NYC has become the ideal cosmopolitan location for curated and transporting experiences that retail pop-ups offer. While the retail landscape along the golden shopping mile on 5th Avenue remains relatively intact (despite a few store closures), the retail pop-up revolution is alive and well across Manhattan, Brooklyn, etc.

Paula Rosenblum
Noble Member
6 years ago

Funny, isn’t it? That for all the talk about “the store is dead” pure-plays still want to dabble in them?

This is another extension of Walmart reaching out to a new market, to new customers via a different format with a different name. It’s also a lot cheaper and has a better ROI than painting public buses purple (yes, they did that in NYC).

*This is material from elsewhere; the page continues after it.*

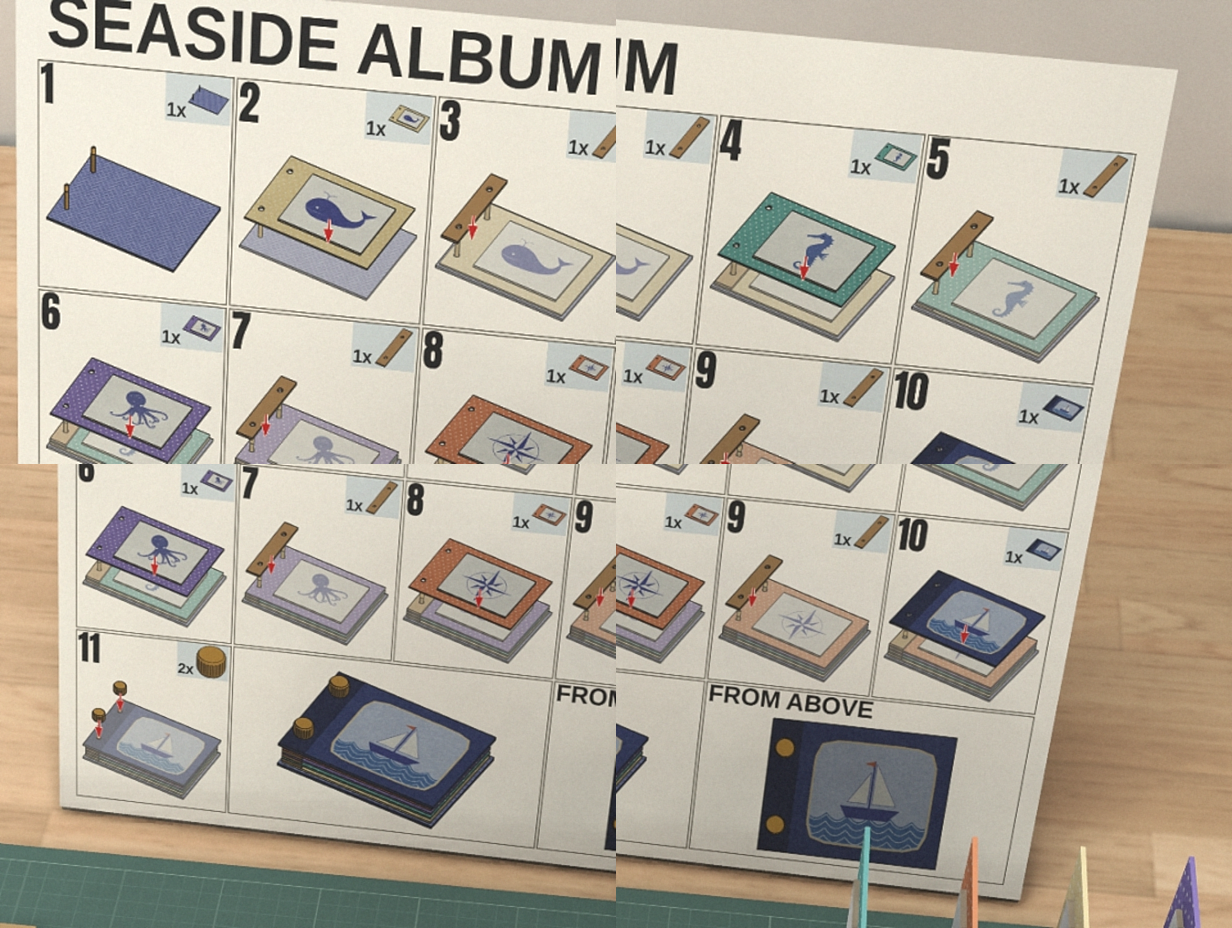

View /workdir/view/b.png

I think it’s a great idea.

Ricardo Belmar
Active Member
6 years ago

Jet.com is accomplishing a few things with the pop-up inside NYC’s STORY. First, it brings them exposure to city-dwelling customer’s whereas their parent, Walmart is stronger in the suburbs than in urban areas. Second, it’s getting them media attention in a manner at which Amazon is so successful. This is a great way to experiment, try something new, see how it performs and then decide what to do with the experience learned, iterate and innovate something new all over again. This is a great variation on the Amazon way of doing things!

Thomas Becker
Thomas Becker
6 years ago

I am going to go with this being a smart promotional event. If Jet were to be trying to gain experience by using STORY, I think we would all have to say the learning would be limited. STORY is not a broadly replicable approach and is in the most unique market on the planet. I have long campaigned that trying to be “cool” over “consumer-centric” is not sustainable in the long run. I trust that Jet is sophisticated and using this option as a strategic play to generate awareness among Manhattanites who may be inclined to use Amazon or Fresh Direct.

Jeff Miller
6 years ago

I see this as maybe 10% test and learning and 90% marketing. Pop Up stores and flagship stores are almost always about marketing and PR and not sales. Jet.com still does not have what I consider to be real “brand awareness” that it needs, and that is why at the time of the Walmart purchase they were spending $25,000,000 a month on advertising.

Sterling Hawkins
Member
6 years ago

Jet.com is testing the waters. New format experience, customer receptivity information and online/offline metrics will all feed into the corporate knowledge pool. It looks like Walmart is trying to move forward, faster with innovation and opening a Jet.com pop-up at STORY taps them into a new world to learn from.

Dave Bruno
Active Member
6 years ago

For Jet, this is a great idea. The marketing value for them is undeniable, as it allows their brand to be enriched by the STORY cache. For STORY, however, I worry. I am a huge fan of STORY, and Jet.com feels antithetical to their brand ethos, and may do some long-term damage if people interpret this edition to be a less-than-organic extension of their vision.